The past week saw the horrendous devastation caused by tornados in Alabama and over the past couple of months we’ve had two major storms hit the Monterey Peninsula. The effect has been widespread destruction, but nothing compared with the damage done in the Southeast. Our hearts go out to the people who have lost friends, family and property. If we thought prayer would do any good we’d pray. But like the heroes, Jaq and Kate, of Sun Valley Moon Mountains, we have a pagan streak. So we offer our thoughts and hearts.
The Monterey Peninsula on the Central Coast of California is peculiar in more than one way. First, it is the coldest area in the continental U.S. during the summer months of July and August. The rest of the country’s summer is our winter! And while the rest of the country uses air conditioners, they are practically nonexistent here. Instead the generator is the preferred ‘appliance’. During the last storm ours ran for four days!
The Monterey Peninsula is also home to Pinus radiata, the Monterey pine. As I wrote last week in the short story, Wanda and the Winged Sea Serpent, “the Monterey pine is a very common, though not terribly attractive, species of conifer on the Peninsula.” I was generous. Most individuals are very tall and straight with only a ‘shock top’ of needles, which shed 24/7/365. There is a ‘dominant’ variety that actually possesses an attractive ‘habit’ but is far less common. In addition to being tall and gangly, the Monterey pine has a shallow root system. This makes it vulnerable to high winds common during storms.
The last big storm, of a type known as the ‘Pineapple Express’ (those come from the direction of Hawaii), took down over 300 trees in Del Monte Forest in Pebble Beach.
This baby was at the end of our driveway, over 80 feet tall and snapped in half! The tree below was uprooted, fell across the adjacent road and demolished a neighbor’s driveway gate.
Another took out a gatehouse onto 17 Mile Drive. No fatalities.

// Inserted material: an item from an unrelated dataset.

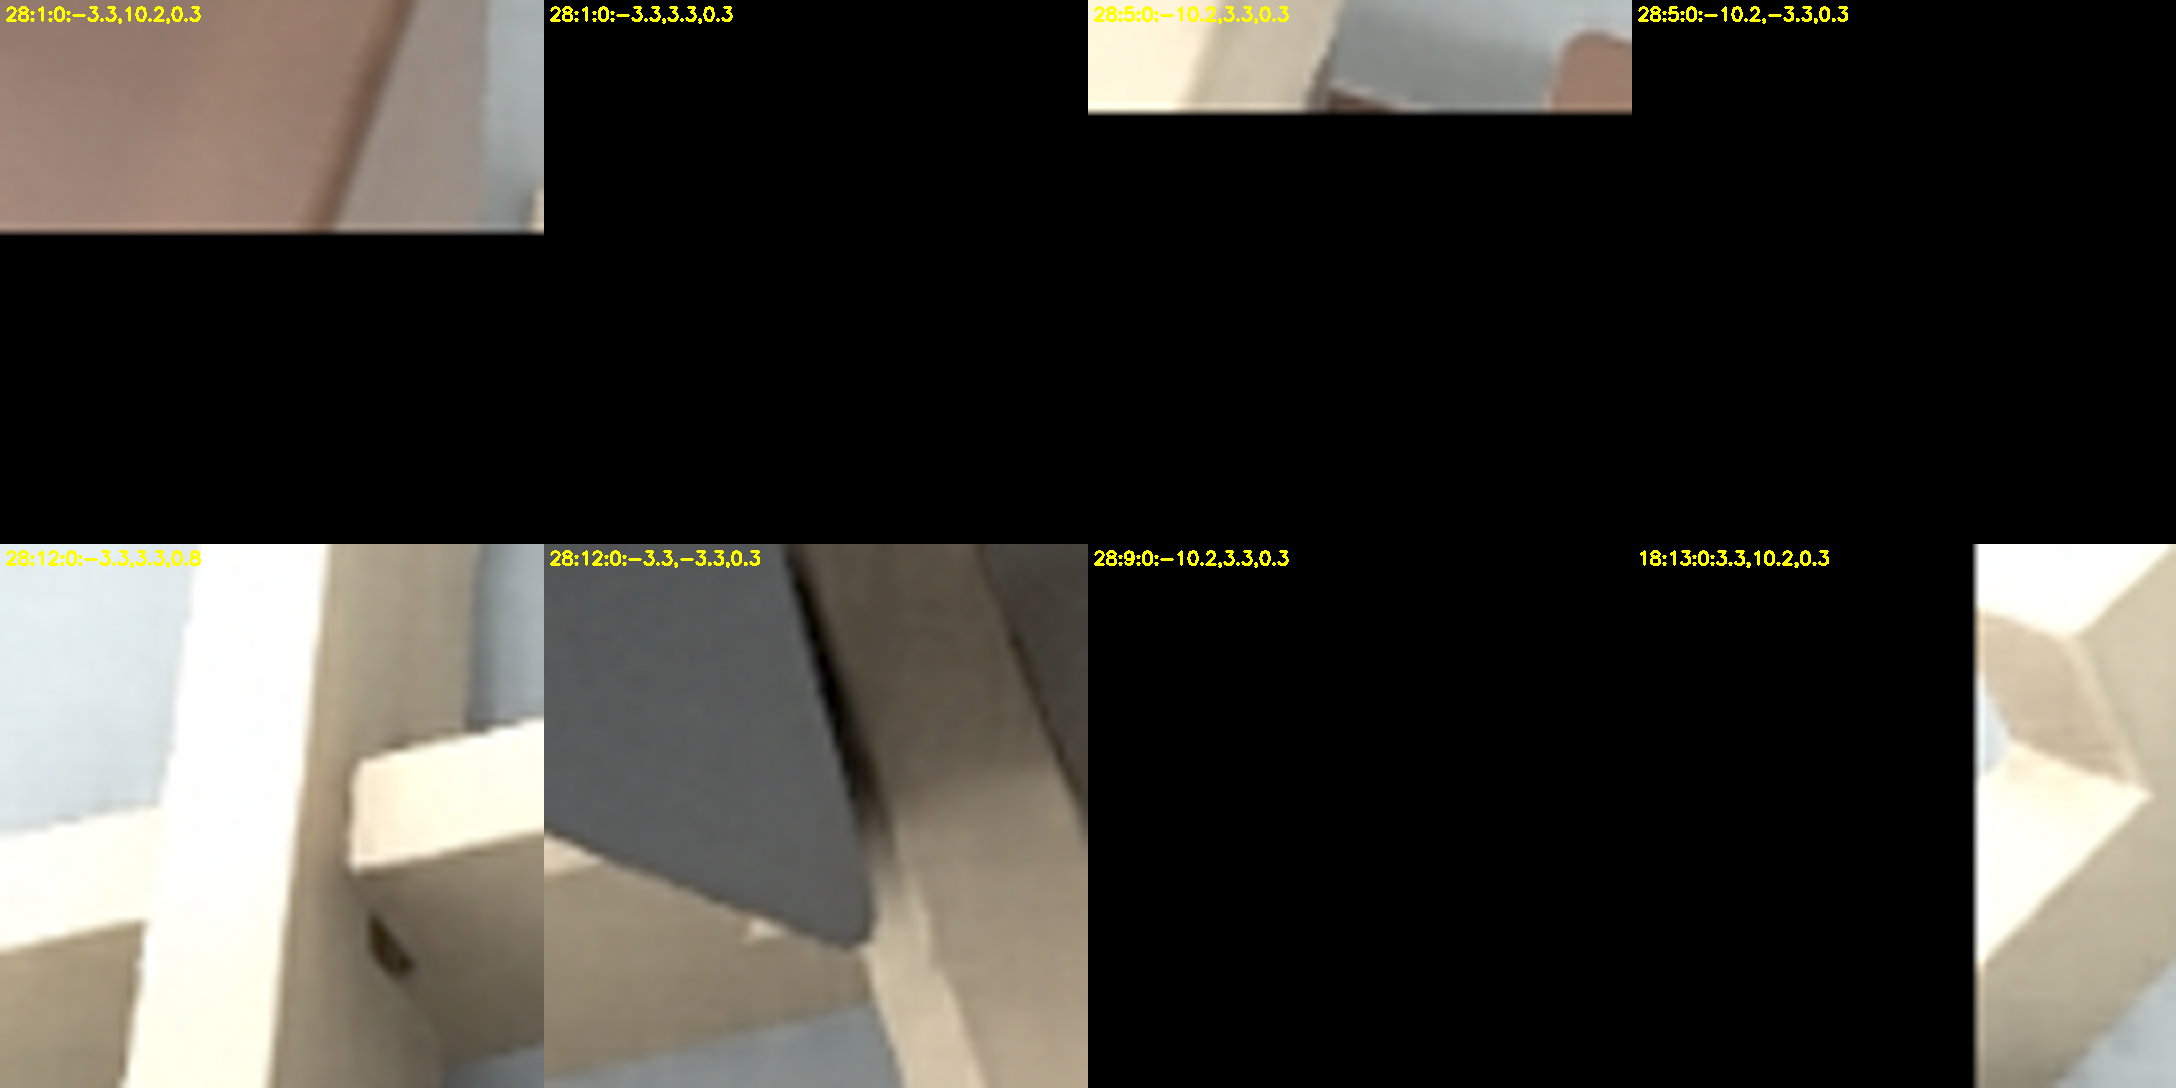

This was the worst storm some had seen in over three decades. So is Climate Change real? Sure. Did humans have something to do with this (secular or cyclical) change? Your call. I take a simple view. Carbon causes a greenhouse effect not because it is Republican or Democrat but because its structure allows heat generating UV radiation to penetrate the atmosphere and heat up the planet, and it blocks the infrared radiation (heat) generated during the day. Maybe humans didn’t cause the current warming and more violent weather, but since we can measure carbon levels in the atmosphere and in the oceans and we know they are rising it seems to me a big stretch to say we don’t add to the problem at the margin.
And warming could have counter-intuitive effects as we find inThe Girl from Ipanema (TGFI). Rather than the meteor strike in TGFI, we are seeing formerly land-supported glaciers flow then calve, or melt, into the ocean. If this were to happen in Greenland it might affect the Gulf Stream and cause a Big Chill, as happened on earth during the Dryas period some twelve thousand years ago, or happened in TGFI.
Everyone might have to trade out their AC’s for generators. Ironic huh?